Exhibit 10.1
Execution Version
TRANSITION SERVICES AGREEMENT
THIS TRANSITION SERVICES AGREEMENT (this “Agreement”) is entered into as of this 31st day of December, 2018, by and between Armstrong Flooring, Inc., a Delaware corporation (“Seller”), and Tarzan Holdco, Inc., a Delaware corporation (“Buyer”).
WHEREAS, Arizona and Buyer have entered into that certain Stock Purchase Agreement, dated as of November 14, 2018 (the “Purchase Agreement”), pursuant to which Buyer has agreed to purchase and acquire from Seller, and Seller has agreed to sell and transfer to Buyer, all of Seller’s right, title and interest in and to Armstrong Wood Products, Inc., a Delaware corporation (the “Company”), Armstrong Hardwood Flooring Company, a Tennessee corporation, and HomerWood Hardwood Flooring Company, a Delaware corporation (collectively, the “Company Subsidiaries”), by way of a purchase by Buyer of all of the issued and outstanding shares of common stock of the Company, all upon the terms and subject to the conditions set forth in the Purchase Agreement; and
WHEREAS, in connection with the consummation of the transactions contemplated by the Purchase Agreement, Buyer and Seller have agreed to enter into this Agreement at the Closing, all upon the terms and subject to the conditions set forth herein.
NOW, THEREFORE, in consideration of the mutual covenants and agreements contained herein and for other good and valuable consideration, the receipt and sufficiency of which are hereby acknowledged, the Parties hereby agree as follows:
SECTION 1
DEFINITIONS
1.1 Definitions. For the purposes of this Agreement, the following terms shall have the meanings set forth below:
“Additional Service” shall have the meaning set forth inSection 2.1(b).
“Affiliate” means any partnership, joint venture, corporation or other entity that, as to a Party or other Person, as applicable, Controls, is Controlled by or is under the common Control with such Party or other Person, as applicable.

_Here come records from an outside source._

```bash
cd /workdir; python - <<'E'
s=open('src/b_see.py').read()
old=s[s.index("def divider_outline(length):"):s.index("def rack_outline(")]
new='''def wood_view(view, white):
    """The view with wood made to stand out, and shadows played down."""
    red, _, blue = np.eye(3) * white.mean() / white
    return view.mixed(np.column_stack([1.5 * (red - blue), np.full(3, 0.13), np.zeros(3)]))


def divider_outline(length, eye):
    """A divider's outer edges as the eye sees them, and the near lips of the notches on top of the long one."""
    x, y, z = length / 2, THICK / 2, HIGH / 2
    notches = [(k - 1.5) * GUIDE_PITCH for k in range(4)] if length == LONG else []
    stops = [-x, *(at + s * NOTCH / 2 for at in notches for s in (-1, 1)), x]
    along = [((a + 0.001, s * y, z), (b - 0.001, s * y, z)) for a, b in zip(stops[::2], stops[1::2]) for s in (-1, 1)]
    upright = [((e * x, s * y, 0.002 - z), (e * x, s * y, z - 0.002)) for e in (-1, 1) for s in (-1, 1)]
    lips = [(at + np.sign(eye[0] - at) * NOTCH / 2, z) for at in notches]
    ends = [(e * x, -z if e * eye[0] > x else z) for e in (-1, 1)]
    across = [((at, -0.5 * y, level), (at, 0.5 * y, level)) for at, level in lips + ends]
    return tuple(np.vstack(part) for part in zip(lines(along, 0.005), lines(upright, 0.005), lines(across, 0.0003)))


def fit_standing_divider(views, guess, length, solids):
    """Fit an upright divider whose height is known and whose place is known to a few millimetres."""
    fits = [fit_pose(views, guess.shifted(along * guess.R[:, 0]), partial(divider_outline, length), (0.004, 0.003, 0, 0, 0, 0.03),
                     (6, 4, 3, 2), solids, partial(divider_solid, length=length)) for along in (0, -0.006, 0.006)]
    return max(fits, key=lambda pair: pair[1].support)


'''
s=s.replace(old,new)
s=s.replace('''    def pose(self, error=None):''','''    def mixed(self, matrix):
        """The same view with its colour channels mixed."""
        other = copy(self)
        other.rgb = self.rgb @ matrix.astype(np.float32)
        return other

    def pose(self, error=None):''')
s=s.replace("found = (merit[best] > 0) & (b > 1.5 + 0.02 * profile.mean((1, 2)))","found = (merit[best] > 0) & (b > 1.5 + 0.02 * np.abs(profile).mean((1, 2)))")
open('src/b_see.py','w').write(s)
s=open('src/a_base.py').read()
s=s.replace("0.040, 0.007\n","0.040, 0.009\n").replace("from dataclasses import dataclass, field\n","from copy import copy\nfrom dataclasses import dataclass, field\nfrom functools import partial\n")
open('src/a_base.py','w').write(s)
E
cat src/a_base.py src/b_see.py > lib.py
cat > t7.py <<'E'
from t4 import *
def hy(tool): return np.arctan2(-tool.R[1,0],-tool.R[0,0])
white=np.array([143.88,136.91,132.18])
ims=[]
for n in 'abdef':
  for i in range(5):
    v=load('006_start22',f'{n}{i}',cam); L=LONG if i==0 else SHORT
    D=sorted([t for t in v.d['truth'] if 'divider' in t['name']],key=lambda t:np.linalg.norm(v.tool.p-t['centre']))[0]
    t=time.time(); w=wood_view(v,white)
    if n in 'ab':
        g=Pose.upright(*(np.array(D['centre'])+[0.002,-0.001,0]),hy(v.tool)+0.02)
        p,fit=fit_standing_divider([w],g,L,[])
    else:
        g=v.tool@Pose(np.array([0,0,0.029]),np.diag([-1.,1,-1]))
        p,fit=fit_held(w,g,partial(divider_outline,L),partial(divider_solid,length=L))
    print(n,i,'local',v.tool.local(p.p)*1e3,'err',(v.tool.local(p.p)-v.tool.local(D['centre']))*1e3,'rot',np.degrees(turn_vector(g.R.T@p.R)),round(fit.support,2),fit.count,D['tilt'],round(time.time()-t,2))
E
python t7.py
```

“Agreement” shall mean this Agreement, including the schedules attached hereto, as the same may be amended by the Parties from time to time.
“Bundled Service” means those Services identified onSchedule A as being part of a bundled package of Services.
“Control” means, with respect to any entity, the possession, directly or indirectly, of the power to direct or cause the direction of the management and policies of such entity, whether through the ownership of voting securities (or other ownership interest), by contract or otherwise.